複数の Vault セキュリティポリシーを持つ顧客は、Vault ユーザ名とパスワードを使って直接ログインするか、あるいはアイデンティティプロバイダ (IDP) を使ってログインするかどちらかを選択します。この機能強化により、管理者がカスタムログインボタンをログインページに追加できるようになったため、シングルサインオンに SAML を使用して Vault にログインすることが簡単になります。これにより、Vault ユーザは、ユーザ名とパスワードを使って Vault にログインするか、あるいはカスタムログインボタンをクリックして IDP 経由でログインして、簡単にログインオプションを特定することができます。会社ロゴ、色、メッセージを含めるなど、ログインボタンをカスタマイズすることもできます。

ディープリンキングについて

ディープリンキングは、SAML から認証を行っている間に、Vault 内の特定ページに進むためのユーザ機能を定義します。

Vault は、IdP 起点および SP 起点 SAML フローからディープリンキングをサポートしています。ユーザが Vault にアクセスしたことがない、または IdP からのログインに成功したことがない場合、SP 起点フローが使用されます。ユーザが IdP からのログインに成功すると、Vault は IdP クッキーを設定し、以降のすべてのディープリンキングフローは IdP 起点フローから実行されます。IdP 起点フローは、カスタムアイデンティティプロバイダボタンを使う際にも使用されます。
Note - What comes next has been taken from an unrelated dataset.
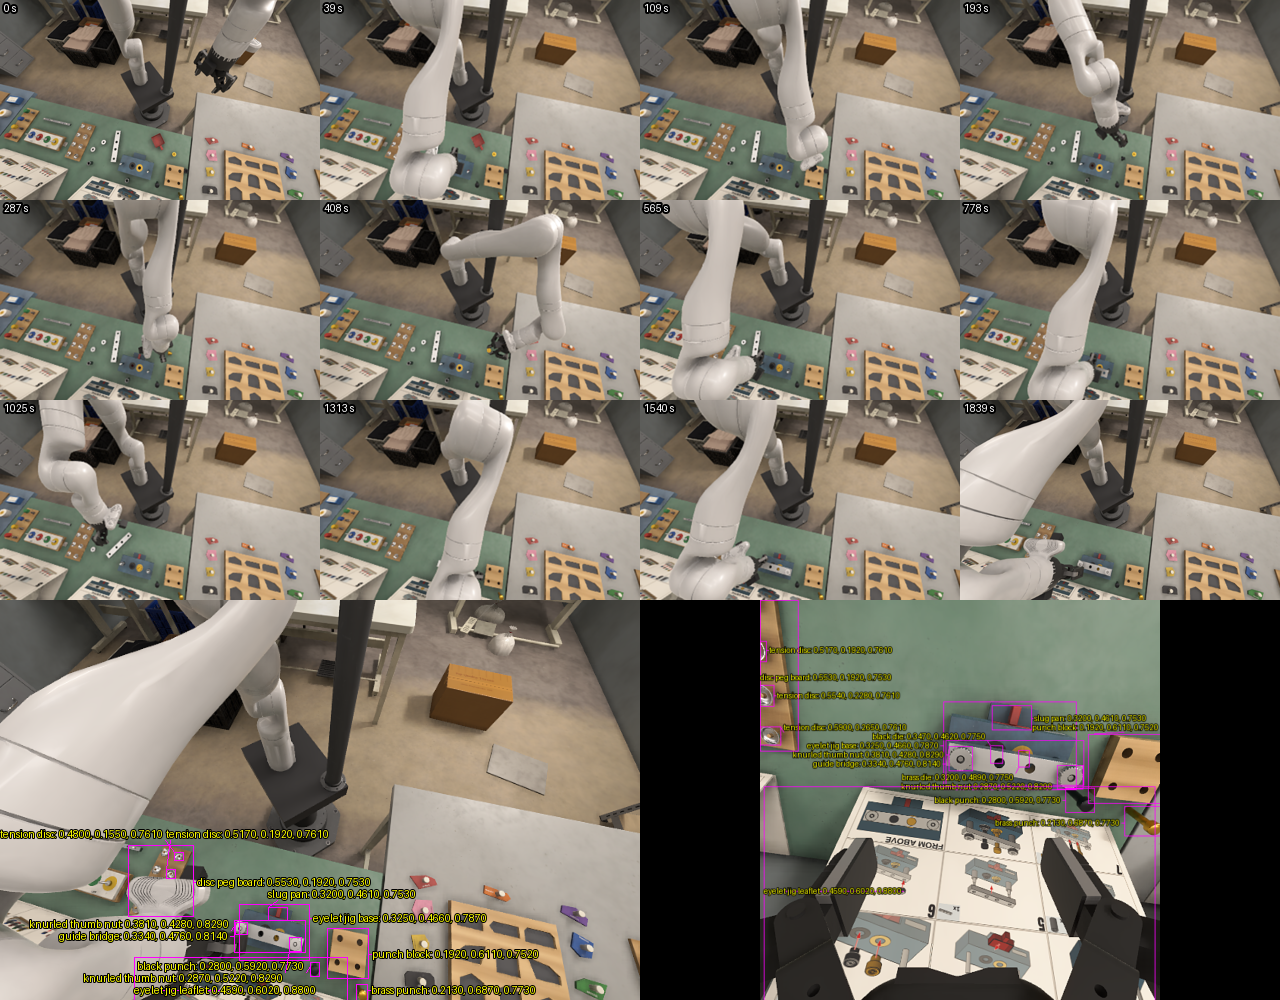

ディープリンキングの情報は通常、RelayState というクエリパラメータで実行されます。しかし、パラメータの名前およびエンコーディングに関する要件は、IdP によって異なります。例えば、Ping Identity は、RelayState ではなく、TargetResource というパラメータを要求します。Microsoft Active Directory Federation Services (ADFS) にも、RelayState 設定に関する独自の要件があります。